Singapore and Korea are two good examples of countries emphasising creativity, critical thinking, and character building in their curricula. Since 2009, Korea expects its schools to foster creativity as part of quality subject-based learning—but also to devote almost 10% of overall school time to projects and other transversal activities that foster creativity. As for Singapore, their “Desired Outcomes of Education” include critical and inventive thinking as well as social and emotional competences. At the end of secondary school, among other things students are expected to be “resilient in the face of adversity”, “innovative and enterprising” as well as “able to think critically and communicate persuasively”.

A visit at Haig Girls’ School in Singapore showed that this is more than just words. Creativity and innovation are at the heart of the project of this elementary school. Teachers have developed common criteria to monitor their students’ progress in “critical thinking” and in “creative and inventive thinking”. Students also assess themselves and their peers by answering questions such as “I am able to brainstorm multiple ways to reach a solution” (critical thinking) or “I am able to connect ideas in an interesting and creative manner to create a unique idea” (creative thinking).

Among its multiple projects, the school also asks pupils to engage in genuine innovation activities. After a long collective brainstorming, a small group of pupils has imagined and prototyped an inventive way of closing an umbrella—a useful invention in a country where it rains almost every other day. Why use two hands to fold your umbrella and risk one of them getting wet when you could do it with just the one hand holding the handle?
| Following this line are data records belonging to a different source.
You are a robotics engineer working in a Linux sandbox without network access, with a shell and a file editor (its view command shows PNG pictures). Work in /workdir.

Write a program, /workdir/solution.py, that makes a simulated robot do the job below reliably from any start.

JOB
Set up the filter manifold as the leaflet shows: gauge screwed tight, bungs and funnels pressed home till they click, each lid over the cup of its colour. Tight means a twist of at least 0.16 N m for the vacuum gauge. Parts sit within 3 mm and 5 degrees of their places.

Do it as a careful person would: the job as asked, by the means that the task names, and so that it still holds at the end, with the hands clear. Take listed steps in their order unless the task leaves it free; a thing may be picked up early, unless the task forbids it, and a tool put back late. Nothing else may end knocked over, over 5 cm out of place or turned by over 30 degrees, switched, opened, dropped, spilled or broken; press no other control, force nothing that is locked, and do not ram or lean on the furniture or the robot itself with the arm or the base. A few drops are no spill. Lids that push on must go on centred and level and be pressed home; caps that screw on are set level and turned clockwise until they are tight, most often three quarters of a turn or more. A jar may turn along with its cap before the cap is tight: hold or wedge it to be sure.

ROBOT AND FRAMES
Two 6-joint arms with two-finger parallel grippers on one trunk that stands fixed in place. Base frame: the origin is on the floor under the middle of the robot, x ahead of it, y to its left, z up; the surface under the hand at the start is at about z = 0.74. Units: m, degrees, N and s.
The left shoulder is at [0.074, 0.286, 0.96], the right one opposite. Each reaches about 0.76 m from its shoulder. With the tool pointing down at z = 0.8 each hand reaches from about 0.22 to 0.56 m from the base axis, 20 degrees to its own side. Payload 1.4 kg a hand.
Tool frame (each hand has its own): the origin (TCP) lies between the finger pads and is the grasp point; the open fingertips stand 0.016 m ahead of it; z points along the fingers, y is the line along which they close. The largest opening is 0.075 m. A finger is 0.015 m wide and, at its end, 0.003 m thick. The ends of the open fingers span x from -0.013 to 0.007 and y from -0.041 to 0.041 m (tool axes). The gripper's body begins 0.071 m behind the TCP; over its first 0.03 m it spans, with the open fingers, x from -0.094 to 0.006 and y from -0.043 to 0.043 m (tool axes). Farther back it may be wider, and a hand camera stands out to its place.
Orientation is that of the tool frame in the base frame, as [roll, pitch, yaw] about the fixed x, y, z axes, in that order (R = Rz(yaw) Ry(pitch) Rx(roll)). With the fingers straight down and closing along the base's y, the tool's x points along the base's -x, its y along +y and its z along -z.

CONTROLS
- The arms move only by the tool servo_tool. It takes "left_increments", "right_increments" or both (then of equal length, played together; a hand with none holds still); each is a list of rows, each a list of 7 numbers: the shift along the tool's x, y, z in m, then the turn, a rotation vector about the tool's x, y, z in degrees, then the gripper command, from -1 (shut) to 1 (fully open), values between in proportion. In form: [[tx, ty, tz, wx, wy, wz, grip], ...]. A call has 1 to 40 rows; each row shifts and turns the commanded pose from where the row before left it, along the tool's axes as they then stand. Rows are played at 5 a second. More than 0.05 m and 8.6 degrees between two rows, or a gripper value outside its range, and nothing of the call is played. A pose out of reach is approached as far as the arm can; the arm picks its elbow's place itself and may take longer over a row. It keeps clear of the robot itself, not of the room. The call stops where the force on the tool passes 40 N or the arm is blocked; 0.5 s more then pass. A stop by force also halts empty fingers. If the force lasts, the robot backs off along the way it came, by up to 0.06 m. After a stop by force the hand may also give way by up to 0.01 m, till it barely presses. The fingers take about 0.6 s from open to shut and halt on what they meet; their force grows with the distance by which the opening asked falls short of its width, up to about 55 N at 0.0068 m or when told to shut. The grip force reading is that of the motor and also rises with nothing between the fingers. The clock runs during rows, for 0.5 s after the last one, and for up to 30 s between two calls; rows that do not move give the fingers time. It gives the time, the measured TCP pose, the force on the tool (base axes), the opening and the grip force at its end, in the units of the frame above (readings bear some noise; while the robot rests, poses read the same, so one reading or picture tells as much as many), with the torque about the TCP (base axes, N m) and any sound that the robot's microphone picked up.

To keep you dry and speed up the closing process, the girls have replaced the press-stud on the small band that is generally rolled around the fabric to fasten the umbrella tight with a magnet. The magnet is heavy enough to make the band twist around the pole before adhering to the magnetic frame and keeping the fabric tight. Ingenious, no?

Including creativity and other skills for innovation in national curricula is a helpful starting point for them to be taken seriously in school. The next step is to also formally assess these skills. Singapore and Korea have thus changed their national exams and assessments to incentivise teachers and students to pay due attention to them in their teaching and learning.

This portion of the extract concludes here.